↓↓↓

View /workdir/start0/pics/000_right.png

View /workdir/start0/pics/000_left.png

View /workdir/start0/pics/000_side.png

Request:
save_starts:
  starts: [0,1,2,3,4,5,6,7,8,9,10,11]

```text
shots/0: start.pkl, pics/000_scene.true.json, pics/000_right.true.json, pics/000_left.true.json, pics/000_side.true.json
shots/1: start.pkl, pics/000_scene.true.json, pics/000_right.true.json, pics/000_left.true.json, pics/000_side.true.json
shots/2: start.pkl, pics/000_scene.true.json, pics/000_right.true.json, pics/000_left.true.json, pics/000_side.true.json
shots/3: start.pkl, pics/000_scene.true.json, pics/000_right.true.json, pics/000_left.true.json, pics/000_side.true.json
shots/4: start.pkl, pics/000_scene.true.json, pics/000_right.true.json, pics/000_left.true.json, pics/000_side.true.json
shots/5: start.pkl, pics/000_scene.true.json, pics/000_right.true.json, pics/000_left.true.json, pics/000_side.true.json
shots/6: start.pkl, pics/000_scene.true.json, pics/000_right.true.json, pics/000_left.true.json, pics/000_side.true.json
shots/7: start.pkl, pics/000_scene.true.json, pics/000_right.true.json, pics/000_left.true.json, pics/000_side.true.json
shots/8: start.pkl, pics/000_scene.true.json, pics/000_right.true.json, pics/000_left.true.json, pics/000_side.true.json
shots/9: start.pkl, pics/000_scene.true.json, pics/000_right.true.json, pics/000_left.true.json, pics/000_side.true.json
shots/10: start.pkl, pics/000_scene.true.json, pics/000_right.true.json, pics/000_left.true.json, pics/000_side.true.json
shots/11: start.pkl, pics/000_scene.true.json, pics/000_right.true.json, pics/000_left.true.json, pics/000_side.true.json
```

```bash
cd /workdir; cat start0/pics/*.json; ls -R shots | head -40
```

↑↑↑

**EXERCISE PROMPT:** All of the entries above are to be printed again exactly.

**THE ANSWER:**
View /workdir/start0/pics/000_right.png

View /workdir/start0/pics/000_left.png

View /workdir/start0/pics/000_side.png

Request:
save_starts:
  starts: [0,1,2,3,4,5,6,7,8,9,10,11]

```text
shots/0: start.pkl, pics/000_scene.true.json, pics/000_right.true.json, pics/000_left.true.json, pics/000_side.true.json
shots/1: start.pkl, pics/000_scene.true.json, pics/000_right.true.json, pics/000_left.true.json, pics/000_side.true.json
shots/2: start.pkl, pics/000_scene.true.json, pics/000_right.true.json, pics/000_left.true.json, pics/000_side.true.json
shots/3: start.pkl, pics/000_scene.true.json, pics/000_right.true.json, pics/000_left.true.json, pics/000_side.true.json
shots/4: start.pkl, pics/000_scene.true.json, pics/000_right.true.json, pics/000_left.true.json, pics/000_side.true.json
shots/5: start.pkl, pics/000_scene.true.json, pics/000_right.true.json, pics/000_left.true.json, pics/000_side.true.json
shots/6: start.pkl, pics/000_scene.true.json, pics/000_right.true.json, pics/000_left.true.json, pics/000_side.true.json
shots/7: start.pkl, pics/000_scene.true.json, pics/000_right.true.json, pics/000_left.true.json, pics/000_side.true.json
shots/8: start.pkl, pics/000_scene.true.json, pics/000_right.true.json, pics/000_left.true.json, pics/000_side.true.json
shots/9: start.pkl, pics/000_scene.true.json, pics/000_right.true.json, pics/000_left.true.json, pics/000_side.true.json
shots/10: start.pkl, pics/000_scene.true.json, pics/000_right.true.json, pics/000_left.true.json, pics/000_side.true.json
shots/11: start.pkl, pics/000_scene.true.json, pics/000_right.true.json, pics/000_left.true.json, pics/000_side.true.json
```

```bash
cd /workdir; cat start0/pics/*.json; ls -R shots | head -40
```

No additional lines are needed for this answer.